На что они жили, для меня оставалось загадкой. Питались не иначе как маковой росой, – может быть, и в буквальном смысле. Упоминались какие-то переводы, халтуры, порой для экзотических работодателей – например, для канцелярии митрополита Ленинградского, Новгородского и Ладожского. Возникали и исчезали книжные кирпичи тамиздата. Было одно впечатляющее приобретение: семнадцатитомный академический Пушкин в переплёте абрикосового цвета, откуда Германцев извлекал немало занимательных шарад.
– Как бы ты заполнил многоточие в этом незаконченном рассуждении Пушкина (правда, на французском, но вот оно в переводе): «Почти
– Давай-ка попробуем: «...два соблазна. Первый – это благословение любой власти, и второй, – взамен справедливости, – загробное вознаграждение. В каждом из них имеется нечто такое же отвратительное, как атеизм, отвергаемый человеком». Так годится?
– Ну, ты даёшь, Деметр. Чтоб религия предлагала соблазны... Это уже слишком!
– Для Пушкина ничего не слишком. Разве «Рыцарь бедный» не о соблазне? И – не о вознаграждении?
ДЕЛО ГЕРМАНЦЕВА
Если свадьба Германа была сыграна при единственном свидетеле (он же – посажённый отец), то день рождения вскоре после «нояпьских праздников» показал его не вмещаемую ни в какие стены и двери популярность. Я пришёл в назначенное время, застал самого и его Муму, ещё двух или трёх из бывших, не желавших уходить в отставку поклонниц, Костю А. и Лёню Е., только что вернувшегося из «мест не столь отдалённых». Костя недолюбливал меня «по бродской части», а я не особо жаловал Лёню. Но жалел.

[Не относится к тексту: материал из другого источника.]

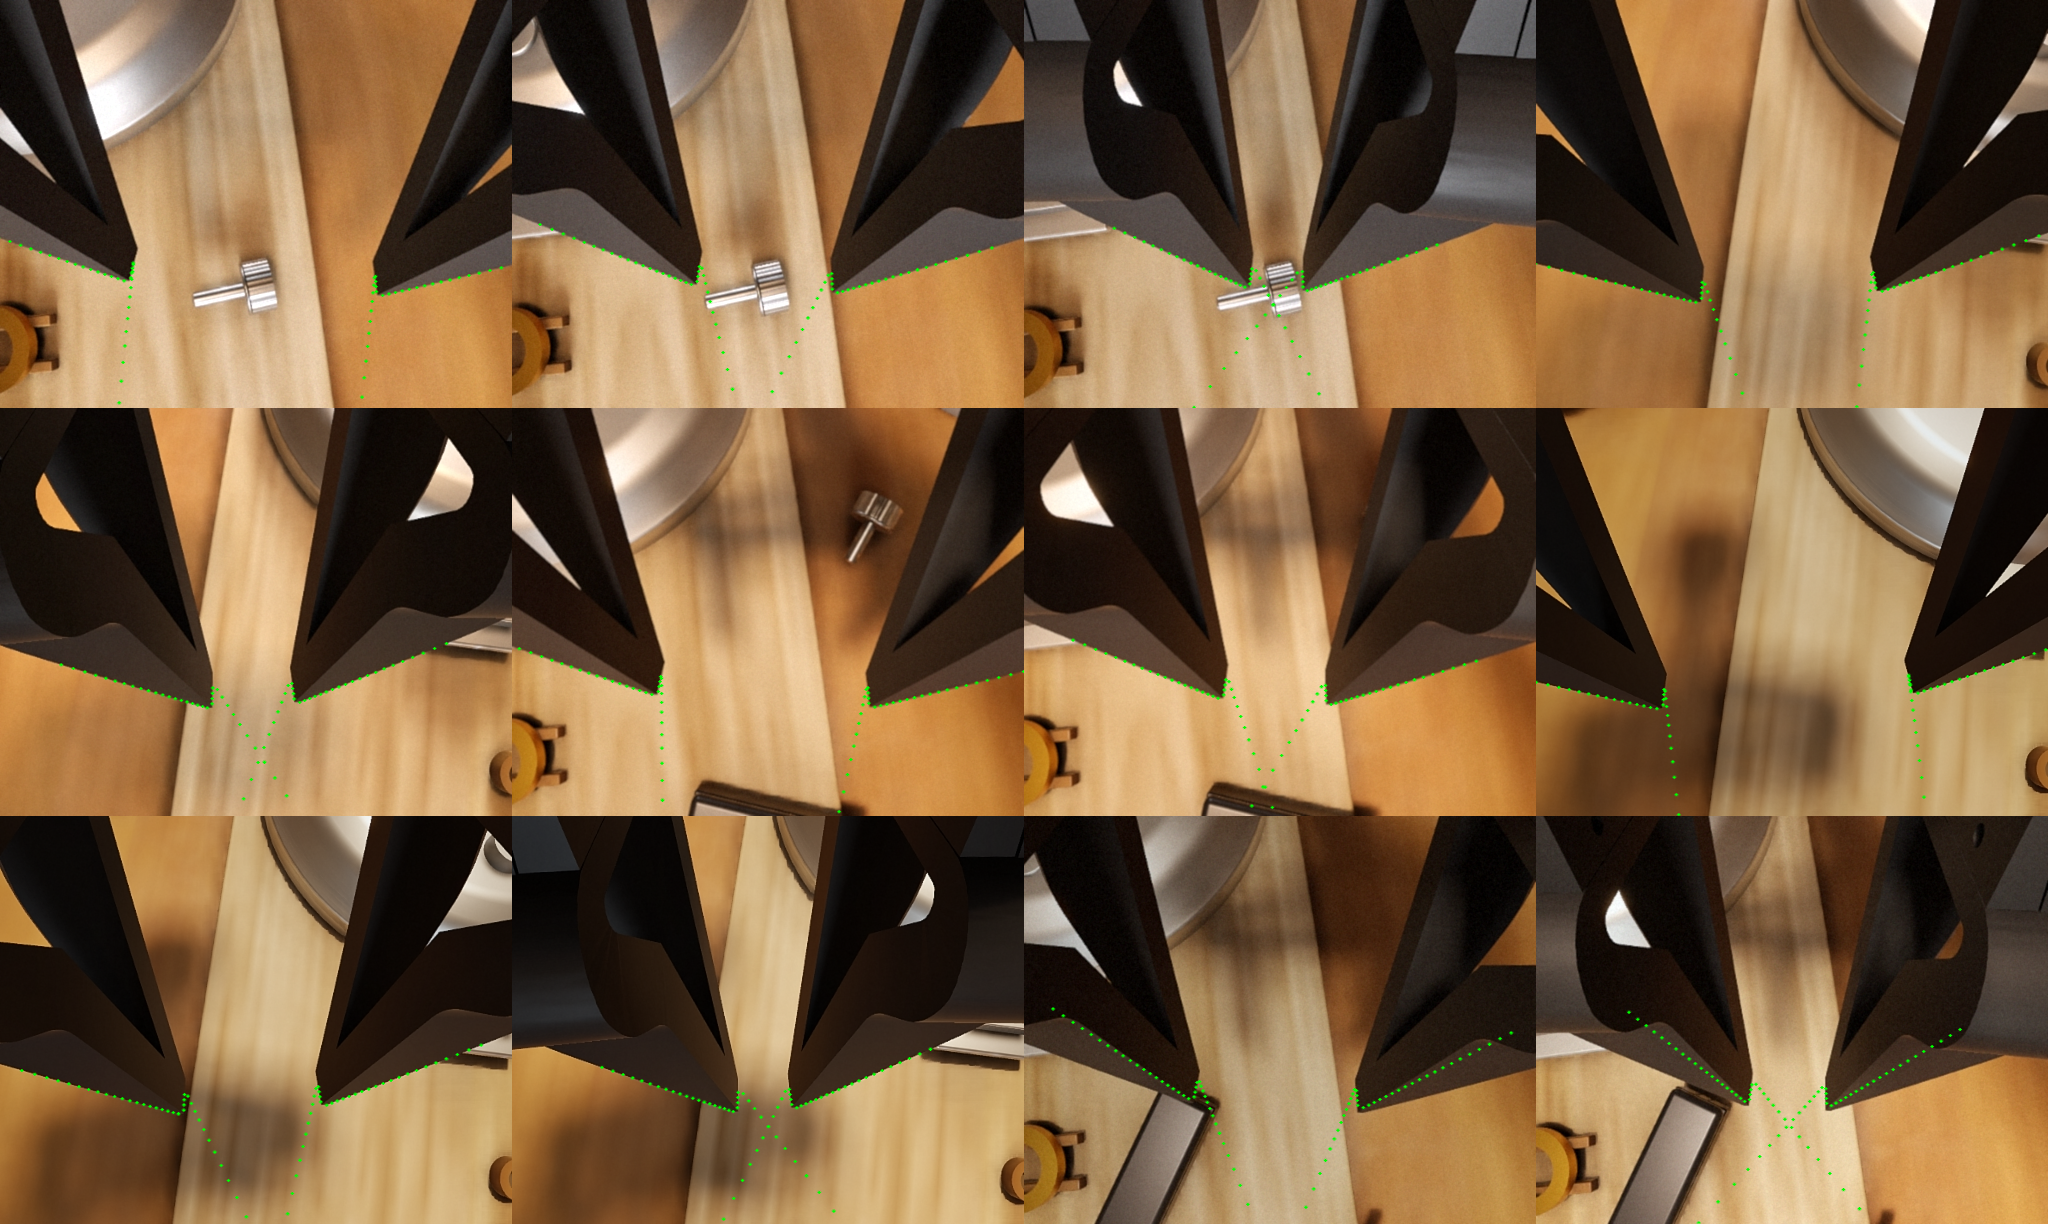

Видел я его у Германцева ранее, не в полуподвале, а ещё в подземелье, в ломке, когда он готов был осколком стекла расписать либо физиономию аптекарши, либо свои запястья – всего лишь за таблетку кодеина. Я пытался тогда его урезонить:
– Лёня, ты что? Успокойся, – сядем, выпьем... Поговорим!
– Нет, водка грязная, не могу...
– Это водка-то? Что же тогда чистое?
– Наслаждение. Знаешь, американские учёные вживили крысам датчики прямо в мозг, в нервный центр наслаждений. Так крысы подохли с голоду, – ничего не жрали, только датчики эти дрочили. Во!
– Лёня, разве ж ты крыса? Ты же человек, вспомни!
Год назад понесло этого Лёню в Москву, там оказался у диссидентов. Взялся передать самиздат от Юрия Галанскова кому-то ещё, и его повязали. При аресте сунули в карман пятнадцать долларов, и за эти доллары припаяли полтора года лагерей. Срок небольшой (особенно по сравнению с Галансковым, который из лагеря не вернулся), а опыт богатый. Теперь вот Лёня пел со слезой «Позабыт, позаброшен».
Между тем гостей всё прибывало, от дыма (только ли табачного?) открыли окно, и гости прямо со двора запрыгали в комнату вместе с влажным островным холодом.
– Деметр, вот твой рьяный поклонник. Знакомьтесь.
– Очень рад видеть столь выдающегося поэта. Извините, между прочим, у меня грибок на пальцах. Но это ничего...
– Какой грибок?
– Ну, как на ногах бывает. А у меня аж на руки перекинулся.
При этом он пожимал мне руку. Подавал её другим гостям.
– А вот питерский всевед Алексей Сорокин. Знает каждый дом в городе.
Это «лицо бреющегося англичанина», как писали (не о нём, конечно) Ильф и Петров, мне уже доводилось видеть где-то. Пожимаю ещё одну руку. Все вены на ней, даже на пальцах, исколоты, воспалены. Каморка словно раздвигается, в неё входит улица с туманными фонарями, безликими прохожими... Выпить ещё, что ли? Но мой стакан уже опрокидывается в чей-то рот. И я медленно выплываю оттуда прямо в окно, как в рассказах у Миши Крайчика, писавшего то ли под Булгакова, то ли прямо под Гоголя, а скорей всего под общегосподствующий стиль самиздатских писателей.